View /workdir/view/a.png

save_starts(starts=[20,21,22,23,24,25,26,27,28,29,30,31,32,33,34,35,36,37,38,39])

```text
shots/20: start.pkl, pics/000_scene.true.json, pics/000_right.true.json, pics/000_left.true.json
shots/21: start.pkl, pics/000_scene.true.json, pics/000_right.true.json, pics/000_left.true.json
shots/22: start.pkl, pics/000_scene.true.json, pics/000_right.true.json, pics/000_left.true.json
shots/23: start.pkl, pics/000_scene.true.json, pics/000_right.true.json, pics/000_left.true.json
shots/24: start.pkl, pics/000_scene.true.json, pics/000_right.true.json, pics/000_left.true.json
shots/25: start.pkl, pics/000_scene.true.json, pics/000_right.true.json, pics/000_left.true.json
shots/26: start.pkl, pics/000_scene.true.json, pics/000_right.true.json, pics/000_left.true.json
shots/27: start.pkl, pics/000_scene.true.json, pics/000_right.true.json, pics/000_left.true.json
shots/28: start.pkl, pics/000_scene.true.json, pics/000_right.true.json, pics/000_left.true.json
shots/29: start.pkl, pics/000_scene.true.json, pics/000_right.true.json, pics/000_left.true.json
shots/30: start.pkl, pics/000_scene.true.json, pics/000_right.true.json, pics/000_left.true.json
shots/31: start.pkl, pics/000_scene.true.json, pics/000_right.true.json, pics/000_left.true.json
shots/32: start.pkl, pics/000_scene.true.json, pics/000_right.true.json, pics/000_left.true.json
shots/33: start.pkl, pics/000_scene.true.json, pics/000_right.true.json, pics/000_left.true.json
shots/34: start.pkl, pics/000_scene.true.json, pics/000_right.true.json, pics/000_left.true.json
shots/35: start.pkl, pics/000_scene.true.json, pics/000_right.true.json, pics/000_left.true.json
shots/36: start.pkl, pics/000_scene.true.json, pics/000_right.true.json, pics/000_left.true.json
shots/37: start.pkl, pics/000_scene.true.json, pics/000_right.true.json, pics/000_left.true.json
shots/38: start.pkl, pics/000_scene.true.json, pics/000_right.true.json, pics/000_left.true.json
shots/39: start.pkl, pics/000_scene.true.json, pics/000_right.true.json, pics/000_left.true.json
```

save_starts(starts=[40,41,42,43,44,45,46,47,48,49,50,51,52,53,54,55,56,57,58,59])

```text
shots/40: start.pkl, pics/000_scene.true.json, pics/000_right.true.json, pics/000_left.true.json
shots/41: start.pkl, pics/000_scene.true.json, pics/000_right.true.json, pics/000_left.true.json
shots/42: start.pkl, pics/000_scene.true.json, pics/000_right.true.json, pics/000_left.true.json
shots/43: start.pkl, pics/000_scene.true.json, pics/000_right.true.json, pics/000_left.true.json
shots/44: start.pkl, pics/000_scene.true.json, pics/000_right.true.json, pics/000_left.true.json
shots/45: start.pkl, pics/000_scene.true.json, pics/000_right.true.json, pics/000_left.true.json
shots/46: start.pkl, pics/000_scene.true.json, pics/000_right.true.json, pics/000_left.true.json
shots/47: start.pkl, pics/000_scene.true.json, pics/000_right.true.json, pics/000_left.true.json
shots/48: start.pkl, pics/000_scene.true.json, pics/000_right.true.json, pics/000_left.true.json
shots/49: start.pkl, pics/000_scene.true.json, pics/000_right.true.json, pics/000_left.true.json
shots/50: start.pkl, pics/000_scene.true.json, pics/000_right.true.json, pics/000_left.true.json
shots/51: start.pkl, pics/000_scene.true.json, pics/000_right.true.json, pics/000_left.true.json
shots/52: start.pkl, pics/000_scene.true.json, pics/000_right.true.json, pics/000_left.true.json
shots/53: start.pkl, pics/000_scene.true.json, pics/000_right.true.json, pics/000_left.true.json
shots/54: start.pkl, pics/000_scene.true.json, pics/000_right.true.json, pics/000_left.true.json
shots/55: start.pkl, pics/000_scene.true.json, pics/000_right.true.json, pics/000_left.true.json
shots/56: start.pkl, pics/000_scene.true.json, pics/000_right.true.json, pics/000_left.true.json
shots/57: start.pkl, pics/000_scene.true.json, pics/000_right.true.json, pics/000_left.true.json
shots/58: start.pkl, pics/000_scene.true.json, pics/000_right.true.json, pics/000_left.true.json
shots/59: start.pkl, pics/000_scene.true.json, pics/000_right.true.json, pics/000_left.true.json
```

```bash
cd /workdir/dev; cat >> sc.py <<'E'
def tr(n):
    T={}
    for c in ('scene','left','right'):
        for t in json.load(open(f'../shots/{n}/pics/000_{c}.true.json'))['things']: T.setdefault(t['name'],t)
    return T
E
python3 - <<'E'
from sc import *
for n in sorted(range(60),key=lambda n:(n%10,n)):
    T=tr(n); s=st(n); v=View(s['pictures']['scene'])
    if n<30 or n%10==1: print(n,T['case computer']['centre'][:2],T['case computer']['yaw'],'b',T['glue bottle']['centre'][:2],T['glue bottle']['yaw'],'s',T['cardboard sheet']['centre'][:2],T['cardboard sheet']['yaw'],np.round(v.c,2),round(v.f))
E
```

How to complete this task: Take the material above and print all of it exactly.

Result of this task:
View /workdir/view/a.png

save_starts(starts=[20,21,22,23,24,25,26,27,28,29,30,31,32,33,34,35,36,37,38,39])

```text
shots/20: start.pkl, pics/000_scene.true.json, pics/000_right.true.json, pics/000_left.true.json
shots/21: start.pkl, pics/000_scene.true.json, pics/000_right.true.json, pics/000_left.true.json
shots/22: start.pkl, pics/000_scene.true.json, pics/000_right.true.json, pics/000_left.true.json
shots/23: start.pkl, pics/000_scene.true.json, pics/000_right.true.json, pics/000_left.true.json
shots/24: start.pkl, pics/000_scene.true.json, pics/000_right.true.json, pics/000_left.true.json
shots/25: start.pkl, pics/000_scene.true.json, pics/000_right.true.json, pics/000_left.true.json
shots/26: start.pkl, pics/000_scene.true.json, pics/000_right.true.json, pics/000_left.true.json
shots/27: start.pkl, pics/000_scene.true.json, pics/000_right.true.json, pics/000_left.true.json
shots/28: start.pkl, pics/000_scene.true.json, pics/000_right.true.json, pics/000_left.true.json
shots/29: start.pkl, pics/000_scene.true.json, pics/000_right.true.json, pics/000_left.true.json
shots/30: start.pkl, pics/000_scene.true.json, pics/000_right.true.json, pics/000_left.true.json
shots/31: start.pkl, pics/000_scene.true.json, pics/000_right.true.json, pics/000_left.true.json
shots/32: start.pkl, pics/000_scene.true.json, pics/000_right.true.json, pics/000_left.true.json
shots/33: start.pkl, pics/000_scene.true.json, pics/000_right.true.json, pics/000_left.true.json
shots/34: start.pkl, pics/000_scene.true.json, pics/000_right.true.json, pics/000_left.true.json
shots/35: start.pkl, pics/000_scene.true.json, pics/000_right.true.json, pics/000_left.true.json
shots/36: start.pkl, pics/000_scene.true.json, pics/000_right.true.json, pics/000_left.true.json
shots/37: start.pkl, pics/000_scene.true.json, pics/000_right.true.json, pics/000_left.true.json
shots/38: start.pkl, pics/000_scene.true.json, pics/000_right.true.json, pics/000_left.true.json
shots/39: start.pkl, pics/000_scene.true.json, pics/000_right.true.json, pics/000_left.true.json
```

save_starts(starts=[40,41,42,43,44,45,46,47,48,49,50,51,52,53,54,55,56,57,58,59])

```text
shots/40: start.pkl, pics/000_scene.true.json, pics/000_right.true.json, pics/000_left.true.json
shots/41: start.pkl, pics/000_scene.true.json, pics/000_right.true.json, pics/000_left.true.json
shots/42: start.pkl, pics/000_scene.true.json, pics/000_right.true.json, pics/000_left.true.json
shots/43: start.pkl, pics/000_scene.true.json, pics/000_right.true.json, pics/000_left.true.json
shots/44: start.pkl, pics/000_scene.true.json, pics/000_right.true.json, pics/000_left.true.json
shots/45: start.pkl, pics/000_scene.true.json, pics/000_right.true.json, pics/000_left.true.json
shots/46: start.pkl, pics/000_scene.true.json, pics/000_right.true.json, pics/000_left.true.json
shots/47: start.pkl, pics/000_scene.true.json, pics/000_right.true.json, pics/000_left.true.json
shots/48: start.pkl, pics/000_scene.true.json, pics/000_right.true.json, pics/000_left.true.json
shots/49: start.pkl, pics/000_scene.true.json, pics/000_right.true.json, pics/000_left.true.json
shots/50: start.pkl, pics/000_scene.true.json, pics/000_right.true.json, pics/000_left.true.json
shots/51: start.pkl, pics/000_scene.true.json, pics/000_right.true.json, pics/000_left.true.json
shots/52: start.pkl, pics/000_scene.true.json, pics/000_right.true.json, pics/000_left.true.json
shots/53: start.pkl, pics/000_scene.true.json, pics/000_right.true.json, pics/000_left.true.json
shots/54: start.pkl, pics/000_scene.true.json, pics/000_right.true.json, pics/000_left.true.json
shots/55: start.pkl, pics/000_scene.true.json, pics/000_right.true.json, pics/000_left.true.json
shots/56: start.pkl, pics/000_scene.true.json, pics/000_right.true.json, pics/000_left.true.json
shots/57: start.pkl, pics/000_scene.true.json, pics/000_right.true.json, pics/000_left.true.json
shots/58: start.pkl, pics/000_scene.true.json, pics/000_right.true.json, pics/000_left.true.json
shots/59: start.pkl, pics/000_scene.true.json, pics/000_right.true.json, pics/000_left.true.json
```

```bash
cd /workdir/dev; cat >> sc.py <<'E'
def tr(n):
    T={}
    for c in ('scene','left','right'):
        for t in json.load(open(f'../shots/{n}/pics/000_{c}.true.json'))['things']: T.setdefault(t['name'],t)
    return T
E
python3 - <<'E'
from sc import *
for n in sorted(range(60),key=lambda n:(n%10,n)):
    T=tr(n); s=st(n); v=View(s['pictures']['scene'])
    if n<30 or n%10==1: print(n,T['case computer']['centre'][:2],T['case computer']['yaw'],'b',T['glue bottle']['centre'][:2],T['glue bottle']['yaw'],'s',T['cardboard sheet']['centre'][:2],T['cardboard sheet']['yaw'],np.round(v.c,2),round(v.f))
E
```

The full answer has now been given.